En 186 a.C., las autoridades de Roma lanzaron una brutal persecución contra los adeptos del dios Baco, acusándolos de cometer actos inmorales y de brujería durante sus ritos nocturnos
A principios del siglo II a.C. vivía en Roma un joven llamado Ebucio, perteneciente a la clase de los caballeros. Su padre fue un combatiente de caballería que posiblemente murió durante las guerras contra el cartaginés Aníbal, por lo que quedó bajo la tutela de su madre. Ésta contrajo segundas nupcias con Tito Sempronio Rútilo, otro caballero, y ambos administraron a su antojo los bienes que correspondían al joven por herencia. Cuando Ebucio se acercó a la mayoría de edad, el conflicto familiar por una tutela irresponsable parecía inevitable. Fue entonces cuando la madre, para cumplir la promesa que había hecho a Baco cuando su hijo había estado enfermo, pensó en iniciarlo en el culto a esta divinidad, una práctica religiosa muy popular en esos años.
Entró entonces en escena una liberta llamada Híspala Fecenia. Su nombre podría indicar que era de origen hispano, más concretamente de Hispalis (Sevilla), y sin duda era una cortesana de cierta reputación que había seguido ejerciendo su oficio incluso después de adquirir la libertad a la muerte de su dueño. Ebucio e Híspala se hicieron amantes, y su relación fue tan lejos que ella lo nombró su único heredero. Pero cuando el joven le dijo que se ausentaría durante unas noches para iniciarse en el culto a Baco por deseo expreso de su madre, Híspala se desesperó. Para convencerlo de que desistiera le reveló que, siendo esclava, había sido iniciada en el culto por su dueña y sabía que entrañaba toda suerte de bajezas morales. Le aseguró que la única intención de sus padres era buscar su ruina y quedarse con sus bienes. Cuando, persuadido por su amante, el joven volvió a casa y comunicó a sus padres que no participaría en las bacanales, éstos lo echaron. Ebucio se refugió en casa de su tía paterna, una respetable anciana llamada Ebucia, que le aconsejó denunciar el caso al cónsul Espurio Postumio Albino.

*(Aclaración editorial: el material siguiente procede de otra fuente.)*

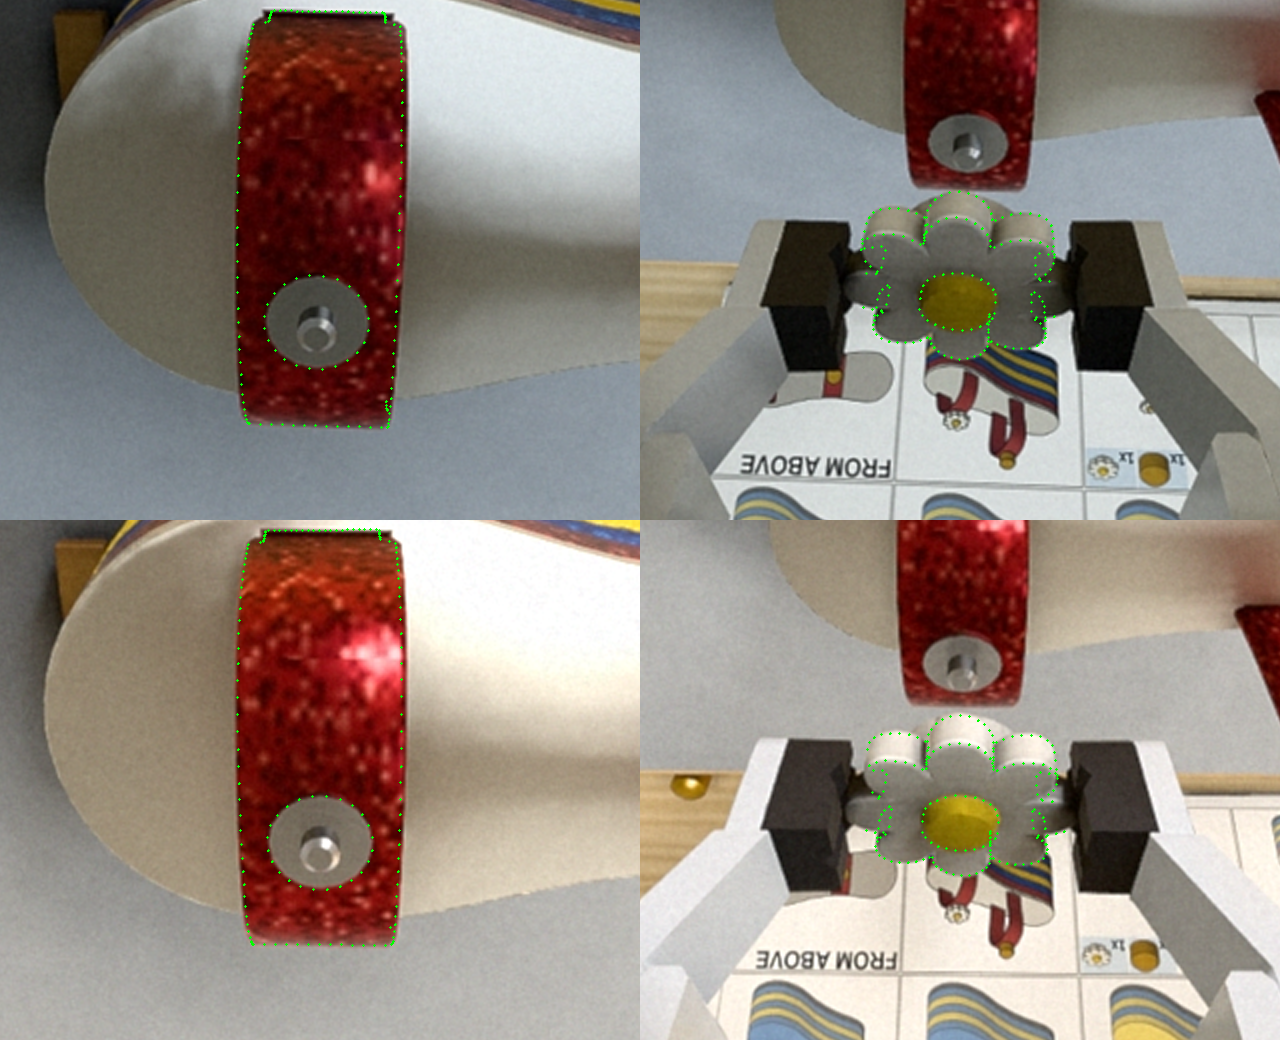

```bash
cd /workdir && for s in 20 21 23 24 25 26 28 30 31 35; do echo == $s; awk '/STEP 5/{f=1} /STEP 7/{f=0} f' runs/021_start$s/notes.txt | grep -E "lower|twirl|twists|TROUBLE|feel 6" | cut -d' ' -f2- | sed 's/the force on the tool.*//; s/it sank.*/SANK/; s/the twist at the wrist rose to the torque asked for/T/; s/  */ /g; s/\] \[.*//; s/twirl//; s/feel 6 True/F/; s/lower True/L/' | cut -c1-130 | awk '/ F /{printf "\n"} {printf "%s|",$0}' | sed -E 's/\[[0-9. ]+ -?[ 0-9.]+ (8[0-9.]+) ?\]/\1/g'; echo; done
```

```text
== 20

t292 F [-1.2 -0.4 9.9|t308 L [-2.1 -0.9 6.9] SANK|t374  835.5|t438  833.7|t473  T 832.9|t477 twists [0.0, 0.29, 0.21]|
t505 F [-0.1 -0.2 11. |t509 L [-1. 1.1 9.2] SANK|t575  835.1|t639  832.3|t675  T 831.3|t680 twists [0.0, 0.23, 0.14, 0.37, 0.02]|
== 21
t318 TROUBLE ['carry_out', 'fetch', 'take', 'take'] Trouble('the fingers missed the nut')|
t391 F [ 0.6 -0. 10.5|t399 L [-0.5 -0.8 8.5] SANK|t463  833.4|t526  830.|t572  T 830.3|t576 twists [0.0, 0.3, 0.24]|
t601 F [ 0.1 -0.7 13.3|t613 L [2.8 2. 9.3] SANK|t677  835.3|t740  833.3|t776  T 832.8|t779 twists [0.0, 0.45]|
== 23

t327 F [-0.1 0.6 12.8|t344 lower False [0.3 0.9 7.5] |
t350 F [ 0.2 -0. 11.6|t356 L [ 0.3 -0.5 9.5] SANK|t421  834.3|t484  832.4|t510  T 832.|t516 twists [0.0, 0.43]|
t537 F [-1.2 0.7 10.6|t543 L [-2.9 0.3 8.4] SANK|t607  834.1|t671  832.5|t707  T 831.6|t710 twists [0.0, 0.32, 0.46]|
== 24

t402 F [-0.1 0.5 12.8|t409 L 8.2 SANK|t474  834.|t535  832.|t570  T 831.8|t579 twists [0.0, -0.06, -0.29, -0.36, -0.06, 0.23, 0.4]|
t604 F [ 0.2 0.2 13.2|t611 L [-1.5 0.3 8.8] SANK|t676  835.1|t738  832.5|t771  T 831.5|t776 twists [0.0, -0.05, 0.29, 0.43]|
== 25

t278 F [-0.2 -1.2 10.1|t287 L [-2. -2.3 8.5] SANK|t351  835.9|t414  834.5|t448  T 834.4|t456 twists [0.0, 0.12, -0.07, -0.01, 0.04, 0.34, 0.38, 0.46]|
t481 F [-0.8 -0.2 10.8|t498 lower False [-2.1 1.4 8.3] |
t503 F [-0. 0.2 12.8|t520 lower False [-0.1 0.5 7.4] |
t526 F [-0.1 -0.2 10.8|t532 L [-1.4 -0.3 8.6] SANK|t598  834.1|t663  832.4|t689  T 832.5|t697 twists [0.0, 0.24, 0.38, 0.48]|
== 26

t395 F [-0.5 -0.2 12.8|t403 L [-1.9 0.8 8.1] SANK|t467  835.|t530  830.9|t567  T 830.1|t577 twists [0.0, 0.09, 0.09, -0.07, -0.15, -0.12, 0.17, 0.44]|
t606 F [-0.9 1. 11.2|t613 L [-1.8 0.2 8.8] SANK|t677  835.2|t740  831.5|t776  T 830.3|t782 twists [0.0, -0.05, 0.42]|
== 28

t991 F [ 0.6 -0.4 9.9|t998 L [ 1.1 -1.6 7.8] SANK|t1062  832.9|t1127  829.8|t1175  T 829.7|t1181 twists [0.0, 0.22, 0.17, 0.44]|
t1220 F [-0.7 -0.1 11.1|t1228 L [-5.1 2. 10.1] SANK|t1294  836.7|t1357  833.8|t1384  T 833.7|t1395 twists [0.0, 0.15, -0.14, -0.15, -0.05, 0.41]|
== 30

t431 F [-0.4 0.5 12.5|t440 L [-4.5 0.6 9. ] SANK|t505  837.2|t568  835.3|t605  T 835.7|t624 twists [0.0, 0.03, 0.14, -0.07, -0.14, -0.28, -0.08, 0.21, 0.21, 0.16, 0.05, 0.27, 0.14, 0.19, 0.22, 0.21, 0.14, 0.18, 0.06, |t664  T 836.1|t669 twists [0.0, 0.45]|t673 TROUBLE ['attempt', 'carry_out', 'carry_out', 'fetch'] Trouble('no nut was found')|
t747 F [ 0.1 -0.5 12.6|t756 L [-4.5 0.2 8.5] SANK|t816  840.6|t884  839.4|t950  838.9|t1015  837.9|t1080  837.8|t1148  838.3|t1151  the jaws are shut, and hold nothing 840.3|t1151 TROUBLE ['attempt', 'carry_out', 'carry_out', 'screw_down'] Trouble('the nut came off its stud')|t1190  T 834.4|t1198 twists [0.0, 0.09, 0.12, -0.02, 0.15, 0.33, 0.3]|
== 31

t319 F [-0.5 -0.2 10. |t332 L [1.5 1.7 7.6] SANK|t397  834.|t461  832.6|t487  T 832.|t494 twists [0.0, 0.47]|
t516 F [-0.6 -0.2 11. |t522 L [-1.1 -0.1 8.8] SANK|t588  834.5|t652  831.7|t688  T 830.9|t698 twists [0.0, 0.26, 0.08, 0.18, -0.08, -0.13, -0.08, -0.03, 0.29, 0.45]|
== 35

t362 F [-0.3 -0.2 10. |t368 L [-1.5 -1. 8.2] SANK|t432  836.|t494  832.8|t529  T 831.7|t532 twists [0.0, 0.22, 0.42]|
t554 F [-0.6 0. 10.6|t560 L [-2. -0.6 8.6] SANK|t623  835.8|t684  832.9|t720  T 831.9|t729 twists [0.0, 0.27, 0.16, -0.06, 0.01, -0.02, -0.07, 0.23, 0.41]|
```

El caso llegó entonces a instancias oficiales. Postumio era un patricio y seguramente pensó que este asunto era una oportunidad para recuperar el honor familiar, ya que su padre había muerto en una humillante derrota de las legiones romanas frente a los galos. Secundado por su suegra Sulpicia, matrona de intachable reputación, Postumio investigó el caso. Tras una primera reunión con Ebucia, citó a Híspala. La escena de la confesión, según la relata el historiador Tito Livio, fue dramática: Híspala se debatió entre la obediencia debida a la máxima autoridad de Roma y su compromiso de guardar secreto sobre el culto, ya que lo contrario comportaba el castigo divino. Al final, el cónsul le prometió protección e Híspala decidió confesarlo todo.
La liberta contó que antiguamente el culto de Baco estuvo reservado a las mujeres, que se reunían tres días al año. Pero Pacula Annia, una sacerdotisa de Campania, introdujo varias reformas bajo inspiración divina: habría sido la primera en iniciar a hombres, a sus propios hijos, y habría multiplicado las ceremonias, que habrían pasado a cinco por mes y se celebraban por la noche. «Desde que los ritos eran promiscuos y se mezclaban hombres y mujeres –resume Tito Livio–, no había delito ni inmoralidad que no se hubiera perpetrado allí; eran más numerosas las prácticas vergonzosas entre hombres que entre hombres y mujeres. Los reacios a someterse al ultraje eran inmolados como víctimas. Los hombres, como posesos, hacían vaticinios entre frenéticas contorsiones corporales; las matronas, ataviadas como bacantes, con el cabello suelto, corrían hasta el Tíber con antorchas encendidas y las sacaban del agua con las llamas intactas porque contenían azufre vivo y cal. Era una multitud muy numerosa, y entre ellos algunos hombres y mujeres de la nobleza». Se captaba sólo a los menores de veinte años, los «más permeables al engaño y la corrupción».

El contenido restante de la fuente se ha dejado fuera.